Hazel mengalah lalu turun dari ranjang dan keluar dari kamar. Michelle akhirnya mengangkat ponselnya setelah beberapa panggilan diabaikan.

"Kenapa?" tanya Michelle to the point ketika mengetahui nama Bryan.

"Di mana? Lukamu sudah diobatin?"

"Cuma mau nanya itu? Nggak ada yang lebih penting?" kesal Michelle, dia merasa geli karena Bryan peduli kepadanya. Padahal mereka sudah biasa melakukan seperti tadi sore, memberi beberapa pelajaran bagi pembangkang. Ya, meski harus terluka kecil tidak menjadi masalah karena tubuhnya sudah kebal.

"Kamu itu calon manten, jadi kami harus tahu gimana kondisimu sekarang Michelle. Papa Hazel bisa marah besar kalau kamu tiba-tiba hilang jejak, kan?"

"Michelle, nih obatnya!" Hazel masuk kamar seraya melemparkan kotak P3K itu ke atas ranjang, di sebelah Michelle.
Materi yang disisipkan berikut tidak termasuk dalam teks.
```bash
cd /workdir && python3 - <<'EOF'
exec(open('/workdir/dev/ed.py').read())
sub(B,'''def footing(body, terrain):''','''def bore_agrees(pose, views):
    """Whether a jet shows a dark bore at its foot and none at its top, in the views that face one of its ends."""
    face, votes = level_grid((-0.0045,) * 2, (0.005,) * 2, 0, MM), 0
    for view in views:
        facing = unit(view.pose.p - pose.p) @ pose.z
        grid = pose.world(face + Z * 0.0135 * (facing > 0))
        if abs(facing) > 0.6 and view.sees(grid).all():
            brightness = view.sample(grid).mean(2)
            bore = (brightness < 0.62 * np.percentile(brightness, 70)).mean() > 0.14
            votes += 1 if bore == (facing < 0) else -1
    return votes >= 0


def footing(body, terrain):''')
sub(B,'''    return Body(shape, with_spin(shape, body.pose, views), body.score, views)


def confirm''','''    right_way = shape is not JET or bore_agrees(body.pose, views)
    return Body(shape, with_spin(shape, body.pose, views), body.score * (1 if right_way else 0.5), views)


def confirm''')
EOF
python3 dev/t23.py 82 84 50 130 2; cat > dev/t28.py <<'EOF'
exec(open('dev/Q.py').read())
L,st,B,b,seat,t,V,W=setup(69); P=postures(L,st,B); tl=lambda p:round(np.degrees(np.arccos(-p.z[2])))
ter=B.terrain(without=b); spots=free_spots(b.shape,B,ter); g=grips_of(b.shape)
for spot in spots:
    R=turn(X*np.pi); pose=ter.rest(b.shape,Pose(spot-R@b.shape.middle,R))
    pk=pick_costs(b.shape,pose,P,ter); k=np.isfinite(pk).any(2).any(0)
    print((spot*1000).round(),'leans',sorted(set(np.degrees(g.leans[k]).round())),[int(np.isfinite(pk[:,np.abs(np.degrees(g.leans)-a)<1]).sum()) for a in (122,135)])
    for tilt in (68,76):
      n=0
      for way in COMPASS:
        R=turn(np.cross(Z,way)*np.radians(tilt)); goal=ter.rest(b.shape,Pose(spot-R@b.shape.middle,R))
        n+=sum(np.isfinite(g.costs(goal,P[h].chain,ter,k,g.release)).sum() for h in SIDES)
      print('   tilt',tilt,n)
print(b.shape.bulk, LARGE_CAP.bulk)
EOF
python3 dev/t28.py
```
Lelaki itu langsung menutup telepon saat dia hendak mengomeli Bryan menurutnya temannya itu terlalu berlebihan.

"Papa ada di bawah, jangan turun seperti itu dia bisa nanya-nanya. Obati lukamu dulu, ambil wuzuk di kamar mandi itu terus shalat di sini saja. Ini sarung dan bajunya." Hazel menaruh dua barang tersebut di atas nakas. Dia sengaja memilih oblong berlengan panjang agar luka di lengan Michelle tidak menarik perhatian kedua orang tuanya.

"Kata mama disuruh makan malam bareng." Sebelum Michelle melakukan protes ataupun berkomentar Hazel memilih segera keluar. Dia akan shalat magrib di musalla kecil saja, ruangan khusus di lantai bawah.

Michelle membuka kotak P3K tersebut, dia sudah biasa mengobati sendiri lukanya. Kemudian dia menjalankan rukun Islam kedua, meskipun tampangnya seperti preman tetapi dia juga seorang muslim sudah kewajibannya shalat lima waktu apa pun kesibukannya.

Michelle tidak berganti sarung ke celana karena celananya sudah agak kotor. Dia turun ke lantai dua untuk bergabung bersama keluarga Hazel. Meski enggan karena akan semeja dengan kedua orang tua Hazel yang dia pikir tidak akan pulang malam ini karena Mamanya tadi menyuruh Michelle ke rumah Hazel untuk menemani perempuan itu. Michelle langsung ke sini setelah membereskan pekerjaan beratnya.

"Nak Michelle, ayo duduk sini! Tante sudah masakin rendang, sop ayam. Ayo di makan."

"Makasih Tante, maaf ngerepotin."

Hazel melirik sebentar kepada Michelle, lelaki itu bisa sopan juga kepada Mamanya.

"Enggak kok Tante malah merasa nggak enak sudah nelpon mamamu tadi suruh kamu ke sini eh kami nggak jadi keluar kota. Maaf ya!"

"Enggak apa-apa kok, Tan, jadi bisa makan gratis, kan?"

"Lha, bisa canda juga?" gumam Hazel merasa Michelle hanya berpura-pura bersikap manis saja di depan orang tuanya. Padahal di kamar tadi lelaki itu terlihat menyeramkan.

"Makan yang banyak ya, biar kamu kuat bisa jagain Hazel."

"Iya, Tante. Michelle bakal jagain Hazel biar nggak terluka lagi."

"Alah dirinya saja luka gitu," gumam Hazel lagi hanya bisa didengar oleh Michelle yang duduk di sebelahnya.